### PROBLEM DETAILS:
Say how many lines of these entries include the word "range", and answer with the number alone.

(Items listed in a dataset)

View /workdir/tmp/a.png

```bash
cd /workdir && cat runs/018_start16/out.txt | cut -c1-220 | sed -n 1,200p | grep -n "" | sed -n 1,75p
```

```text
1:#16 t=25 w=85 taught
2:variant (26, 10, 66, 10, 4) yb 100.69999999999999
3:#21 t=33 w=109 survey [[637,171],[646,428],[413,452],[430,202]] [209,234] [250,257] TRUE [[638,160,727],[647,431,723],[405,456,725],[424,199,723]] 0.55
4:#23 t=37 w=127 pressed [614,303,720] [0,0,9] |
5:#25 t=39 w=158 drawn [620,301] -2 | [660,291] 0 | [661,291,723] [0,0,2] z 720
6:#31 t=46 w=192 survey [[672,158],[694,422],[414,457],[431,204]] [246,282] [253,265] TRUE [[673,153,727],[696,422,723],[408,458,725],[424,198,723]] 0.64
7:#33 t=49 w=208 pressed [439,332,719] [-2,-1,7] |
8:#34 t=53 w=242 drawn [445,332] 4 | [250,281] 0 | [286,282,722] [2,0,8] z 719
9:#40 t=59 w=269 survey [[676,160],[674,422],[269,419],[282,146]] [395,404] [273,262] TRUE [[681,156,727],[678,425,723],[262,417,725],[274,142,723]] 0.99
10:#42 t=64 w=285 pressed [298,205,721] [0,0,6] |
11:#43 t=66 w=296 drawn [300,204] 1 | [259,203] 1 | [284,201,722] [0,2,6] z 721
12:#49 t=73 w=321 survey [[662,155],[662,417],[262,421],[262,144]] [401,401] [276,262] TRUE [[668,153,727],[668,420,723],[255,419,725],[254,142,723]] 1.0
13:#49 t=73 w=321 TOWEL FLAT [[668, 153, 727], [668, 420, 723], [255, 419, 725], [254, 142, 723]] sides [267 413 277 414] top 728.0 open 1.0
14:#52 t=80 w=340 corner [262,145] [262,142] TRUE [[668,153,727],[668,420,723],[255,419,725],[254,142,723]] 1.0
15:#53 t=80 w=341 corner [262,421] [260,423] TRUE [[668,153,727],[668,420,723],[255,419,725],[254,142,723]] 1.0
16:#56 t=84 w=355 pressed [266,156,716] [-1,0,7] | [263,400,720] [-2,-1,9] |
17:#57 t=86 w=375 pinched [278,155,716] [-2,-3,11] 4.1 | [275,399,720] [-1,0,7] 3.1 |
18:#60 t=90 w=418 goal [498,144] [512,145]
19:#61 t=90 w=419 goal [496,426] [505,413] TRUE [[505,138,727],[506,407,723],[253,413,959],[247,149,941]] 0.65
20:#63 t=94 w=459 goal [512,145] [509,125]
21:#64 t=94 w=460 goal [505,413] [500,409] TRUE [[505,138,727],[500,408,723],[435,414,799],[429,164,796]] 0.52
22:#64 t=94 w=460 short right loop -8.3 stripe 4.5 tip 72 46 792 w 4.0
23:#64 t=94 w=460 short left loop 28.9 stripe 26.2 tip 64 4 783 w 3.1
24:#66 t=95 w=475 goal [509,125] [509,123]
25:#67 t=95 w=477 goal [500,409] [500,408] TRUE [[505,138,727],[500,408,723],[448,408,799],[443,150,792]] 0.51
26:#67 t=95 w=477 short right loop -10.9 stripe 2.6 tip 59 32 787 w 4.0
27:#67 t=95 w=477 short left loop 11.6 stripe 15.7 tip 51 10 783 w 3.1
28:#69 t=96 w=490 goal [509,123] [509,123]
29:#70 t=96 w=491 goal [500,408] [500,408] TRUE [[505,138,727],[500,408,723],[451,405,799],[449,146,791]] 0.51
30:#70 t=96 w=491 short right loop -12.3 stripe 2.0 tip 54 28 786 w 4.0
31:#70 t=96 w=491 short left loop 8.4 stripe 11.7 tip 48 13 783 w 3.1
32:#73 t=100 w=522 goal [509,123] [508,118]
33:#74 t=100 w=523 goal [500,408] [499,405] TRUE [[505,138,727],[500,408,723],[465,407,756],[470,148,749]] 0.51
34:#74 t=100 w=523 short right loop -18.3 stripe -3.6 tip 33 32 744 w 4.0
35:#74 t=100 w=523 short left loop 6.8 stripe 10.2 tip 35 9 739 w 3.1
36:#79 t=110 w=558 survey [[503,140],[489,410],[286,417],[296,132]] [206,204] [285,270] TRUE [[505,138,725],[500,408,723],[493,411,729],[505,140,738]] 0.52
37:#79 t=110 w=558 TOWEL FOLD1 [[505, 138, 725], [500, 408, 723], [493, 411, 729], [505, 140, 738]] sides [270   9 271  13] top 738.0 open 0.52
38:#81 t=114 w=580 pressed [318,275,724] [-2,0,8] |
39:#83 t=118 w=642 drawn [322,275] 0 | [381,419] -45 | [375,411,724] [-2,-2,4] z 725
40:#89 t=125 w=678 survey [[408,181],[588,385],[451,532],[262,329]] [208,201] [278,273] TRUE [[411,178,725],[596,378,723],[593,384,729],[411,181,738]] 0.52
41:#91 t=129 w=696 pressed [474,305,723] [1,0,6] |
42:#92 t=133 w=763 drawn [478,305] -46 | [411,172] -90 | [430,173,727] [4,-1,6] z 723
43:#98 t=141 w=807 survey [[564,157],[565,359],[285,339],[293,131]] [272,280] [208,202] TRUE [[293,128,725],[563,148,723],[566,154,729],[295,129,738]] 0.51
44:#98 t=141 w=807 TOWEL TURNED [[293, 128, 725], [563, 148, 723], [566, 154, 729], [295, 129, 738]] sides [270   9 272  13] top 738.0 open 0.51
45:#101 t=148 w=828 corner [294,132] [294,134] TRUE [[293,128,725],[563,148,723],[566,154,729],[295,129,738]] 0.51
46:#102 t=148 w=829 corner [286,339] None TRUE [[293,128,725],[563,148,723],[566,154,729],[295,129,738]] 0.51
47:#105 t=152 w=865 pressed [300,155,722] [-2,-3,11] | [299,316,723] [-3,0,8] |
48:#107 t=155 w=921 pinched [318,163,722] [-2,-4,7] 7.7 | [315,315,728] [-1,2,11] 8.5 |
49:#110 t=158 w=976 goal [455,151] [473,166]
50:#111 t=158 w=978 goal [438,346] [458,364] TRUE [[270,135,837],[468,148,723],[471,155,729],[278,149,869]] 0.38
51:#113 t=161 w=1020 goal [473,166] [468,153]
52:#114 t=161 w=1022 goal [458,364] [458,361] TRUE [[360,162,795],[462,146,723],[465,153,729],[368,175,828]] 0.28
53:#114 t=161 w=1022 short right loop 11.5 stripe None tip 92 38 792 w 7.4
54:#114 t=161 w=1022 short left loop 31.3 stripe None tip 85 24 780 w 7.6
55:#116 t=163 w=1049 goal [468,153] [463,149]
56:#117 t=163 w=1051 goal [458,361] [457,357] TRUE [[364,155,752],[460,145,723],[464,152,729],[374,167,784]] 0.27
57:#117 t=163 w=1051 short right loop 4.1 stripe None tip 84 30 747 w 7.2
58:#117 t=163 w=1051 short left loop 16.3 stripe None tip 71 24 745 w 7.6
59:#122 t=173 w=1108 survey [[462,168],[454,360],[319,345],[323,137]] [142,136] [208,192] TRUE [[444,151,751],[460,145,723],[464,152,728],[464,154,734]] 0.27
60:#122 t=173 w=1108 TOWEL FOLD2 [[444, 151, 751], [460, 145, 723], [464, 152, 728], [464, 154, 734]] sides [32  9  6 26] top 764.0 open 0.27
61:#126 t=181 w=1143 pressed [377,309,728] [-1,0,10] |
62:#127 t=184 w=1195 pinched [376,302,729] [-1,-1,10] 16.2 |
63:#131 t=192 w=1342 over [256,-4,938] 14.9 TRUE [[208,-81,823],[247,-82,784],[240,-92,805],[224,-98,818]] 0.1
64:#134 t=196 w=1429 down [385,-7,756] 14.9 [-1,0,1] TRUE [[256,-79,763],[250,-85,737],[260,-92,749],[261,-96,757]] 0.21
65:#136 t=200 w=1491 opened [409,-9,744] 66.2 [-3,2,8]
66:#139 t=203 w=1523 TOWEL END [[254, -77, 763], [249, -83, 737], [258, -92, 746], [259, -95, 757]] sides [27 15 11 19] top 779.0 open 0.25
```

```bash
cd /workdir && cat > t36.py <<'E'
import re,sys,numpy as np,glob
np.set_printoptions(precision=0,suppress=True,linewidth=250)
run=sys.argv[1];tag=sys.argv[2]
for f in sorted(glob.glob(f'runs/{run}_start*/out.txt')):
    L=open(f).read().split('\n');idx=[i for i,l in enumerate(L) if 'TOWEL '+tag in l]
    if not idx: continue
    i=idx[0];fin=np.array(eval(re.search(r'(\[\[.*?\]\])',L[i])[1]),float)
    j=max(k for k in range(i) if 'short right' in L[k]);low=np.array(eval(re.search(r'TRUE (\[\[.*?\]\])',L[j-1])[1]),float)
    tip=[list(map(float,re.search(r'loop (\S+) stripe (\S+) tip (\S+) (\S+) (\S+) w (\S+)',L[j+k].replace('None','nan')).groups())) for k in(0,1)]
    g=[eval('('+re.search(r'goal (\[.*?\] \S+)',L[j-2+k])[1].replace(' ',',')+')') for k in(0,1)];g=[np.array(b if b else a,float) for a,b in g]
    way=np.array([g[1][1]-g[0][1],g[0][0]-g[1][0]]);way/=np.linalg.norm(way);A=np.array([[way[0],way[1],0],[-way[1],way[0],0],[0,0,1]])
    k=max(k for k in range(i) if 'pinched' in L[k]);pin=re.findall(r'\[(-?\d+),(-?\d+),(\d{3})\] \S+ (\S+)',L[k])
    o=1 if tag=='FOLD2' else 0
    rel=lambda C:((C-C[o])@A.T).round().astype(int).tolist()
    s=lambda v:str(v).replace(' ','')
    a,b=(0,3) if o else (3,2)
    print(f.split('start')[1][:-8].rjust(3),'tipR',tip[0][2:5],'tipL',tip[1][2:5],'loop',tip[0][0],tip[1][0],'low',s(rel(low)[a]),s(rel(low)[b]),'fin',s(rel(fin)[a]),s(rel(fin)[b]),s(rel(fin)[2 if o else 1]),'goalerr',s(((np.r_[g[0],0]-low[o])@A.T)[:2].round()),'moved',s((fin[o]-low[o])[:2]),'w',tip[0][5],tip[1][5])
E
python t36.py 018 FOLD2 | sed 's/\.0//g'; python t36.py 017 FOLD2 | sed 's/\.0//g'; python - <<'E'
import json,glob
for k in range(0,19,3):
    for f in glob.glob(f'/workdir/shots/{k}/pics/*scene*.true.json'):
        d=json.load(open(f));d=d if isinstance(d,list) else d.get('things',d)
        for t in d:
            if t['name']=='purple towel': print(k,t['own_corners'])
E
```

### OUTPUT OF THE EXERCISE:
3